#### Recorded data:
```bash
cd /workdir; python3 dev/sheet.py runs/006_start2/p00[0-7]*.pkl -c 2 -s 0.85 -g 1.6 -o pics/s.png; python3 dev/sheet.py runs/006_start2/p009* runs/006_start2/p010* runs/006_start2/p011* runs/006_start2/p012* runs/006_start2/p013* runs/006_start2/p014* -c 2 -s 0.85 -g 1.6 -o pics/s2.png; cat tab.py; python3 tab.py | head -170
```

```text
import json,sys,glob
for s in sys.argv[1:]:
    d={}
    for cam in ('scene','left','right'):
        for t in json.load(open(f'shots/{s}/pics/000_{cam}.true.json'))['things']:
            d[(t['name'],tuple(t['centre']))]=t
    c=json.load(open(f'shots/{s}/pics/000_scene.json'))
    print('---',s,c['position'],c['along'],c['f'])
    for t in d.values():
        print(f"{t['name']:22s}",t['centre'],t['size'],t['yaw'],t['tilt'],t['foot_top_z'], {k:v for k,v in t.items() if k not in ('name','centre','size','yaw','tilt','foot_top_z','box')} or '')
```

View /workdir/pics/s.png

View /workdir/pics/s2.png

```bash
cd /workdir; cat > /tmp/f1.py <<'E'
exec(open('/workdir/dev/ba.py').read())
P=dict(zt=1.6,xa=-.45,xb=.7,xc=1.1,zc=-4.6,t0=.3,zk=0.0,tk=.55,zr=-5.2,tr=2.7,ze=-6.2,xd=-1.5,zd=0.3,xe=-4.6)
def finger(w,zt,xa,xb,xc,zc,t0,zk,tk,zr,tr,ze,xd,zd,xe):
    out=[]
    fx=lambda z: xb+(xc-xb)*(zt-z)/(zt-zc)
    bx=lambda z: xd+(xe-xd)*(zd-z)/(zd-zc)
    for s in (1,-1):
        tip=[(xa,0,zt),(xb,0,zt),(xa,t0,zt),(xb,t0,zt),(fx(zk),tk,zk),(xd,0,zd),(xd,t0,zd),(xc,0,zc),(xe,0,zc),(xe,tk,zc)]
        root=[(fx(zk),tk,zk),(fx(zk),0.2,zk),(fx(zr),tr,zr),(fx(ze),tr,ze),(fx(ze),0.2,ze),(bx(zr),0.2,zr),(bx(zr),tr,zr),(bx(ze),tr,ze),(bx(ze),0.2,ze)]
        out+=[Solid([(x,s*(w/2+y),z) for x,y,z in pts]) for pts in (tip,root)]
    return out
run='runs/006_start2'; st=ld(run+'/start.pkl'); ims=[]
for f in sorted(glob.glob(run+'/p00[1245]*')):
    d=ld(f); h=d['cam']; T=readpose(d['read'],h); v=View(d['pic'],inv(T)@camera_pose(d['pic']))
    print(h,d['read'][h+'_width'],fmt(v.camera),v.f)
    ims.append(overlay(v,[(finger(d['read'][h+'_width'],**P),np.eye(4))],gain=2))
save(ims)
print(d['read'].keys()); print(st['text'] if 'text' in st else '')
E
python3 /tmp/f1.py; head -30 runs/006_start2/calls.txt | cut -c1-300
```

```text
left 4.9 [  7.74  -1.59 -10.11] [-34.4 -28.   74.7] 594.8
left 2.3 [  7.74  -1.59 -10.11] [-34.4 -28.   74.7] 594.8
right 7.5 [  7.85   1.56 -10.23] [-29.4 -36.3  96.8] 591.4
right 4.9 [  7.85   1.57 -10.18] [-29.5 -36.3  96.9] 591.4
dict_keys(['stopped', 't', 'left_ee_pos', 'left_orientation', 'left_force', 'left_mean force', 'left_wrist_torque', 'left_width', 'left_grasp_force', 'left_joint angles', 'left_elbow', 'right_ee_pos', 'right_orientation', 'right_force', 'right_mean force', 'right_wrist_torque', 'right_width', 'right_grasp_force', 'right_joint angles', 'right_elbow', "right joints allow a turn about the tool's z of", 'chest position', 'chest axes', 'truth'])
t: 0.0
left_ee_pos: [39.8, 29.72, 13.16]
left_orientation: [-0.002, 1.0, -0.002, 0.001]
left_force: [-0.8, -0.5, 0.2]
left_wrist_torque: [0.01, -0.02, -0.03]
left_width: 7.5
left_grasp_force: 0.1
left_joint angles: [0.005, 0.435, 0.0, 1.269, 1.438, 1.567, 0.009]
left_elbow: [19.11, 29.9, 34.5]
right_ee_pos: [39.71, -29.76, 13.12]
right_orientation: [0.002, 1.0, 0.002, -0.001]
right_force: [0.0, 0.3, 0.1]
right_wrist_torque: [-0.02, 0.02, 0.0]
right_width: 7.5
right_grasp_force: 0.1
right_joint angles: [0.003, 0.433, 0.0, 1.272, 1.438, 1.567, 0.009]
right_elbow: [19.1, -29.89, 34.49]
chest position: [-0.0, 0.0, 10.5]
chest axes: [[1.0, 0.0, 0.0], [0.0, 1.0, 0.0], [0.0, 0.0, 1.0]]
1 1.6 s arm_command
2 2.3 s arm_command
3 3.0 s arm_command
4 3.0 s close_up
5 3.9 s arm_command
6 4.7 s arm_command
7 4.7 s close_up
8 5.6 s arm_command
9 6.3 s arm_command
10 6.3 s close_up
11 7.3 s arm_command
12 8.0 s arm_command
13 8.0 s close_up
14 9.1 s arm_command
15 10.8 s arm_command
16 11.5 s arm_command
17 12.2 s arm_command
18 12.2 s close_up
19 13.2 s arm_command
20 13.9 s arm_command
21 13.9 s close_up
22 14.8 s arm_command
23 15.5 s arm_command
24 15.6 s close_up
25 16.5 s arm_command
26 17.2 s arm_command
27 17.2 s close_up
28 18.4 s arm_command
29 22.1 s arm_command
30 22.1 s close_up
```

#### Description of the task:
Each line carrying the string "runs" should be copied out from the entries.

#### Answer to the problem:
cd /workdir; python3 dev/sheet.py runs/006_start2/p00[0-7]*.pkl -c 2 -s 0.85 -g 1.6 -o pics/s.png; python3 dev/sheet.py runs/006_start2/p009* runs/006_start2/p010* runs/006_start2/p011* runs/006_start2/p012* runs/006_start2/p013* runs/006_start2/p014* -c 2 -s 0.85 -g 1.6 -o pics/s2.png; cat tab.py; python3 tab.py | head -170
run='runs/006_start2'; st=ld(run+'/start.pkl'); ims=[]
python3 /tmp/f1.py; head -30 runs/006_start2/calls.txt | cut -c1-300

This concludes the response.